I took post recommended from pro's and users and bought the BeyerDynamic pro 880 250ohm, and this used Grace Design headphone amp (I sold it and bought it back later)...but my Line6UX8 has an amazing Headphone amp too, those are $150 I compared to my laptop headphone amp and the Behringer multi H-amp. All were ok, but again some suck and using 250 ohm headphones tested that out quickly.

Last someone figured out "simulation of room" and there's the PlugIns to slap on the final Mix Bus....to simulate listening to speakers while using headphones. As when listening to speakers our ears hear both speakers, not quite mono but near it in some ways...but great setup!! now without the "Bad Room Reflections" from the speaker method....hail the Headphone monitoring method.

its all good stuff... Sound on Sound and Headphones and Monitoring the Sound Recording...
Geoff Emerick- Beatles engineers mentioned, "the Monitoring is the most important of all because if you aren't hearing things right, how do we make adjustments."
So he put Monitoring as # 1 before anything else.
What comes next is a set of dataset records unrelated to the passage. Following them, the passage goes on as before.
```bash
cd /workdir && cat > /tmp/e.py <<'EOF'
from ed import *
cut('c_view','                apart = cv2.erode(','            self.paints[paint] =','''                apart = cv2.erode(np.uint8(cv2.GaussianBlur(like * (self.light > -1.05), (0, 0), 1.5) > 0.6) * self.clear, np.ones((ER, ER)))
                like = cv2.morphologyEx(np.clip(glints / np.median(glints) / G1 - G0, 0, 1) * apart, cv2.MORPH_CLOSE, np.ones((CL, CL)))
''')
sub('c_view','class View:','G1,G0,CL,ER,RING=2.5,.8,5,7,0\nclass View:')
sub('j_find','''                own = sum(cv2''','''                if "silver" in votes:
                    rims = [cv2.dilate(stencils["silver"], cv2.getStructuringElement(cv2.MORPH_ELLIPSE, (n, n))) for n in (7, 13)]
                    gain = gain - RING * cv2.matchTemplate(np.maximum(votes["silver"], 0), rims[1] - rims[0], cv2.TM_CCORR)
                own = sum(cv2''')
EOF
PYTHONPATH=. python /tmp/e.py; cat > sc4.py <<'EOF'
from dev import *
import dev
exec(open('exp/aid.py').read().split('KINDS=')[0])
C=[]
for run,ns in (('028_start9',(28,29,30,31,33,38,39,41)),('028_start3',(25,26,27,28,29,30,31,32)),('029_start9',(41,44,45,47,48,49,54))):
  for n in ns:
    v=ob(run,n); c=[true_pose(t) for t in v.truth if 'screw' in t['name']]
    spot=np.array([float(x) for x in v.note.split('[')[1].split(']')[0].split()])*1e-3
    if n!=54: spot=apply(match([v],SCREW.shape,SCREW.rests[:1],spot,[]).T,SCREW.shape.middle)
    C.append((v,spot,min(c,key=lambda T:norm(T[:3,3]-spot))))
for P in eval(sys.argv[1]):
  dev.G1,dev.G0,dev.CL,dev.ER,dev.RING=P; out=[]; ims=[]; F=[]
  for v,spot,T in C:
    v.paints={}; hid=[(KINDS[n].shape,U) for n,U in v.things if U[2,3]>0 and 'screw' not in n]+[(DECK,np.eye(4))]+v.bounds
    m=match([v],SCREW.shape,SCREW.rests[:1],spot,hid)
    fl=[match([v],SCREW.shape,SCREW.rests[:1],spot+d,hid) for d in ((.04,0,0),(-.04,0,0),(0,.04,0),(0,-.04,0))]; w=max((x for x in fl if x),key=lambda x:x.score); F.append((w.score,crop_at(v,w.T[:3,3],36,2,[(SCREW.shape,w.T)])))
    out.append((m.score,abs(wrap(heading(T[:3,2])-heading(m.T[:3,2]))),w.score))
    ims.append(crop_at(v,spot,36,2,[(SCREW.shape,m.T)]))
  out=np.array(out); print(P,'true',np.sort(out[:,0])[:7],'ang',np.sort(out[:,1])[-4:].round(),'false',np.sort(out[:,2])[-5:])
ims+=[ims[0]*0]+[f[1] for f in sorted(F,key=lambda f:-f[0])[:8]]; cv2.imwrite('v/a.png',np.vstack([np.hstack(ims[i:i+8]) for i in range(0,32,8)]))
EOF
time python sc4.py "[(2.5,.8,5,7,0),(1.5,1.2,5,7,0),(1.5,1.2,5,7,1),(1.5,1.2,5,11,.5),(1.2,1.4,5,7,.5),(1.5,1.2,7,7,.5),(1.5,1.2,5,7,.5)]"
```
He used speakers in great rooms and HiEnd...but for HR monitoring is important and maybe Headphones work better?

some memory lane too, thinking back, people used stereos and hifis in the house for playback systems and listening. Those days were soooo different than todays "ear bud bluetooths of smart phone spotifys today." seems fitting and logical, mixing on Headphones for a "headphone world" works and makes sense.
most computers and cars don't have anything but Bluetooth players now, so the whole mediums changed years ago actually.

My DynAudios BM5a have sat for over a year unused... maybe Ill hook a Bluetooth box to them? play my smart phone through them...or sell them?
I have 3 sets of studio monitors. One set is always on the interface. Available...ready to play but having a bunch of good headphones could work better. hmm?

just riffing....
I sit here today with my laptop, a cable from the audio out, to RCA in on my Grace Design 902 headphone amp, and my Beyer880 headphones> usually listening to youtubes comparing stuff or free music from someone. Its almost 2026.